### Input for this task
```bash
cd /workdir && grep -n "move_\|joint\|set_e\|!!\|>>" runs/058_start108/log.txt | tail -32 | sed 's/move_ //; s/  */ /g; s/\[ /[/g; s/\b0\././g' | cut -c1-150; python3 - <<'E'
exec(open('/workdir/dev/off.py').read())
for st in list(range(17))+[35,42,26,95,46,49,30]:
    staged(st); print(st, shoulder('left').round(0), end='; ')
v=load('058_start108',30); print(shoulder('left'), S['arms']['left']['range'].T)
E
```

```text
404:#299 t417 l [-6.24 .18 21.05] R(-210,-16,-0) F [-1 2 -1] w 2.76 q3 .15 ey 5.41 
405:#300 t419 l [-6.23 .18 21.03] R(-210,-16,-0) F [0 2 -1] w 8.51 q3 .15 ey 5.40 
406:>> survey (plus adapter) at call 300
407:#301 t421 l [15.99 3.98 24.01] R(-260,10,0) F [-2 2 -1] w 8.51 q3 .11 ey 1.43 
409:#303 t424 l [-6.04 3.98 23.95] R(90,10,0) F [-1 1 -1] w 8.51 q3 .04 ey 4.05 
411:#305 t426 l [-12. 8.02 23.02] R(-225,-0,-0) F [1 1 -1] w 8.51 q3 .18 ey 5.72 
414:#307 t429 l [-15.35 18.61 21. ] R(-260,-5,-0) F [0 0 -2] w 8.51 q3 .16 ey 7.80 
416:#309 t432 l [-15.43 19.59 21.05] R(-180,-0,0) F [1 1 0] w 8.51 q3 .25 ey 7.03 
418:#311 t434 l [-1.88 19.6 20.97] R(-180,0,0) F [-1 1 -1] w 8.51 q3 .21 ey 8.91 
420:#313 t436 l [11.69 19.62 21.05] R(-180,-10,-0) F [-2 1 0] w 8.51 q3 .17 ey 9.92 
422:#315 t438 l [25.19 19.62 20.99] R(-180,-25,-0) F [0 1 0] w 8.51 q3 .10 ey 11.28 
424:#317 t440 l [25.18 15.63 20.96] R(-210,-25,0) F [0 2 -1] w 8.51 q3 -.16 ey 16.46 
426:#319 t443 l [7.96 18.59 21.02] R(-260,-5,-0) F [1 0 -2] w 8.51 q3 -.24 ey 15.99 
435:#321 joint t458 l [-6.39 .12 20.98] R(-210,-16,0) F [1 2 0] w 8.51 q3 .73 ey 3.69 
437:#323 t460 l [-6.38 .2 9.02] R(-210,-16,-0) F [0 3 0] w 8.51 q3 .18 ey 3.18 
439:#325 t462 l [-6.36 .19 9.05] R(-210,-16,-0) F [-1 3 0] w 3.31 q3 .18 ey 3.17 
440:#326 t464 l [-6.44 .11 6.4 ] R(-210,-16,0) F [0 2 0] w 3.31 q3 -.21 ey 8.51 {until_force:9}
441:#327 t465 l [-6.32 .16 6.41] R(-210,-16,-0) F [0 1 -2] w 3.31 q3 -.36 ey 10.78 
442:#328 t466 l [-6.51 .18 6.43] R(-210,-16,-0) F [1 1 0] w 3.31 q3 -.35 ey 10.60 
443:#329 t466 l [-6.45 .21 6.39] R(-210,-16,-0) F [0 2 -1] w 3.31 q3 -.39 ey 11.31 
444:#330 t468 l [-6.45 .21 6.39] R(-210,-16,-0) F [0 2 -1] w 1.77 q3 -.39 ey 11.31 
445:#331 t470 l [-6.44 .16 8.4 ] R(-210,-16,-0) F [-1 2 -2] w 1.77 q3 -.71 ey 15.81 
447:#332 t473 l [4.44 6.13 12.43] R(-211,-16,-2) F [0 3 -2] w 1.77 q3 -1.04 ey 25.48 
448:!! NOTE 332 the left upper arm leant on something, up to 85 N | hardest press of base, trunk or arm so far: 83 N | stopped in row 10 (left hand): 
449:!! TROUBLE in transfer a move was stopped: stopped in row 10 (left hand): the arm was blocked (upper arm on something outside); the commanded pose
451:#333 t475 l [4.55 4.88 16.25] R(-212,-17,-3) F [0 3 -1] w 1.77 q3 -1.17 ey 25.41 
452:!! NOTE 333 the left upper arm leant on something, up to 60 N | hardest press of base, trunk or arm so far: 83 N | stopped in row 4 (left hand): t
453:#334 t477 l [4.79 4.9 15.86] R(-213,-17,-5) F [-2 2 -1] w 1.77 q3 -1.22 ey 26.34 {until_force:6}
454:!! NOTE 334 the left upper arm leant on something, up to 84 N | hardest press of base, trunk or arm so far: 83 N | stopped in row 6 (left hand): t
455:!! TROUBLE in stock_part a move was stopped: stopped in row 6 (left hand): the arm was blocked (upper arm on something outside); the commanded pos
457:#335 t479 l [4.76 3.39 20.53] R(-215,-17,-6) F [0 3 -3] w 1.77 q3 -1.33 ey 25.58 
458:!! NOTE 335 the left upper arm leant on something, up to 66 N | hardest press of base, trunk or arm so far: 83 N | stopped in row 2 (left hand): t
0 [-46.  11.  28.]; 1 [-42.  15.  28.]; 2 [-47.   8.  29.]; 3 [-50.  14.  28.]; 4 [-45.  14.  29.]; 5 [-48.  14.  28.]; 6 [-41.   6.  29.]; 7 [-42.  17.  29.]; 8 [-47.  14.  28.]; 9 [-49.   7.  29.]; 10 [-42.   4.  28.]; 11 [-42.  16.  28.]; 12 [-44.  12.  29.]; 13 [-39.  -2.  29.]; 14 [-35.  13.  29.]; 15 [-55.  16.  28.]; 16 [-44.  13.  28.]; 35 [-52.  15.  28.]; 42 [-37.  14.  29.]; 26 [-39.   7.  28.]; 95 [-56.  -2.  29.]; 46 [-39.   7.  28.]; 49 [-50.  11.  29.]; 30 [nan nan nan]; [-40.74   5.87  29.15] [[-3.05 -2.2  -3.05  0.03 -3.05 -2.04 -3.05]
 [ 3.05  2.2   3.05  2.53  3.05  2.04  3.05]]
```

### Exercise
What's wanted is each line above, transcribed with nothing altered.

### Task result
```bash
cd /workdir && grep -n "move_\|joint\|set_e\|!!\|>>" runs/058_start108/log.txt | tail -32 | sed 's/move_ //; s/  */ /g; s/\[ /[/g; s/\b0\././g' | cut -c1-150; python3 - <<'E'
exec(open('/workdir/dev/off.py').read())
for st in list(range(17))+[35,42,26,95,46,49,30]:
    staged(st); print(st, shoulder('left').round(0), end='; ')
v=load('058_start108',30); print(shoulder('left'), S['arms']['left']['range'].T)
E
```

```text
404:#299 t417 l [-6.24 .18 21.05] R(-210,-16,-0) F [-1 2 -1] w 2.76 q3 .15 ey 5.41 
405:#300 t419 l [-6.23 .18 21.03] R(-210,-16,-0) F [0 2 -1] w 8.51 q3 .15 ey 5.40 
406:>> survey (plus adapter) at call 300
407:#301 t421 l [15.99 3.98 24.01] R(-260,10,0) F [-2 2 -1] w 8.51 q3 .11 ey 1.43 
409:#303 t424 l [-6.04 3.98 23.95] R(90,10,0) F [-1 1 -1] w 8.51 q3 .04 ey 4.05 
411:#305 t426 l [-12. 8.02 23.02] R(-225,-0,-0) F [1 1 -1] w 8.51 q3 .18 ey 5.72 
414:#307 t429 l [-15.35 18.61 21. ] R(-260,-5,-0) F [0 0 -2] w 8.51 q3 .16 ey 7.80 
416:#309 t432 l [-15.43 19.59 21.05] R(-180,-0,0) F [1 1 0] w 8.51 q3 .25 ey 7.03 
418:#311 t434 l [-1.88 19.6 20.97] R(-180,0,0) F [-1 1 -1] w 8.51 q3 .21 ey 8.91 
420:#313 t436 l [11.69 19.62 21.05] R(-180,-10,-0) F [-2 1 0] w 8.51 q3 .17 ey 9.92 
422:#315 t438 l [25.19 19.62 20.99] R(-180,-25,-0) F [0 1 0] w 8.51 q3 .10 ey 11.28 
424:#317 t440 l [25.18 15.63 20.96] R(-210,-25,0) F [0 2 -1] w 8.51 q3 -.16 ey 16.46 
426:#319 t443 l [7.96 18.59 21.02] R(-260,-5,-0) F [1 0 -2] w 8.51 q3 -.24 ey 15.99 
435:#321 joint t458 l [-6.39 .12 20.98] R(-210,-16,0) F [1 2 0] w 8.51 q3 .73 ey 3.69 
437:#323 t460 l [-6.38 .2 9.02] R(-210,-16,-0) F [0 3 0] w 8.51 q3 .18 ey 3.18 
439:#325 t462 l [-6.36 .19 9.05] R(-210,-16,-0) F [-1 3 0] w 3.31 q3 .18 ey 3.17 
440:#326 t464 l [-6.44 .11 6.4 ] R(-210,-16,0) F [0 2 0] w 3.31 q3 -.21 ey 8.51 {until_force:9}
441:#327 t465 l [-6.32 .16 6.41] R(-210,-16,-0) F [0 1 -2] w 3.31 q3 -.36 ey 10.78 
442:#328 t466 l [-6.51 .18 6.43] R(-210,-16,-0) F [1 1 0] w 3.31 q3 -.35 ey 10.60 
443:#329 t466 l [-6.45 .21 6.39] R(-210,-16,-0) F [0 2 -1] w 3.31 q3 -.39 ey 11.31 
444:#330 t468 l [-6.45 .21 6.39] R(-210,-16,-0) F [0 2 -1] w 1.77 q3 -.39 ey 11.31 
445:#331 t470 l [-6.44 .16 8.4 ] R(-210,-16,-0) F [-1 2 -2] w 1.77 q3 -.71 ey 15.81 
447:#332 t473 l [4.44 6.13 12.43] R(-211,-16,-2) F [0 3 -2] w 1.77 q3 -1.04 ey 25.48 
448:!! NOTE 332 the left upper arm leant on something, up to 85 N | hardest press of base, trunk or arm so far: 83 N | stopped in row 10 (left hand): 
449:!! TROUBLE in transfer a move was stopped: stopped in row 10 (left hand): the arm was blocked (upper arm on something outside); the commanded pose
451:#333 t475 l [4.55 4.88 16.25] R(-212,-17,-3) F [0 3 -1] w 1.77 q3 -1.17 ey 25.41 
452:!! NOTE 333 the left upper arm leant on something, up to 60 N | hardest press of base, trunk or arm so far: 83 N | stopped in row 4 (left hand): t
453:#334 t477 l [4.79 4.9 15.86] R(-213,-17,-5) F [-2 2 -1] w 1.77 q3 -1.22 ey 26.34 {until_force:6}
454:!! NOTE 334 the left upper arm leant on something, up to 84 N | hardest press of base, trunk or arm so far: 83 N | stopped in row 6 (left hand): t
455:!! TROUBLE in stock_part a move was stopped: stopped in row 6 (left hand): the arm was blocked (upper arm on something outside); the commanded pos
457:#335 t479 l [4.76 3.39 20.53] R(-215,-17,-6) F [0 3 -3] w 1.77 q3 -1.33 ey 25.58 
458:!! NOTE 335 the left upper arm leant on something, up to 66 N | hardest press of base, trunk or arm so far: 83 N | stopped in row 2 (left hand): t
0 [-46.  11.  28.]; 1 [-42.  15.  28.]; 2 [-47.   8.  29.]; 3 [-50.  14.  28.]; 4 [-45.  14.  29.]; 5 [-48.  14.  28.]; 6 [-41.   6.  29.]; 7 [-42.  17.  29.]; 8 [-47.  14.  28.]; 9 [-49.   7.  29.]; 10 [-42.   4.  28.]; 11 [-42.  16.  28.]; 12 [-44.  12.  29.]; 13 [-39.  -2.  29.]; 14 [-35.  13.  29.]; 15 [-55.  16.  28.]; 16 [-44.  13.  28.]; 35 [-52.  15.  28.]; 42 [-37.  14.  29.]; 26 [-39.   7.  28.]; 95 [-56.  -2.  29.]; 46 [-39.   7.  28.]; 49 [-50.  11.  29.]; 30 [nan nan nan]; [-40.74   5.87  29.15] [[-3.05 -2.2  -3.05  0.03 -3.05 -2.04 -3.05]
 [ 3.05  2.2   3.05  2.53  3.05  2.04  3.05]]
```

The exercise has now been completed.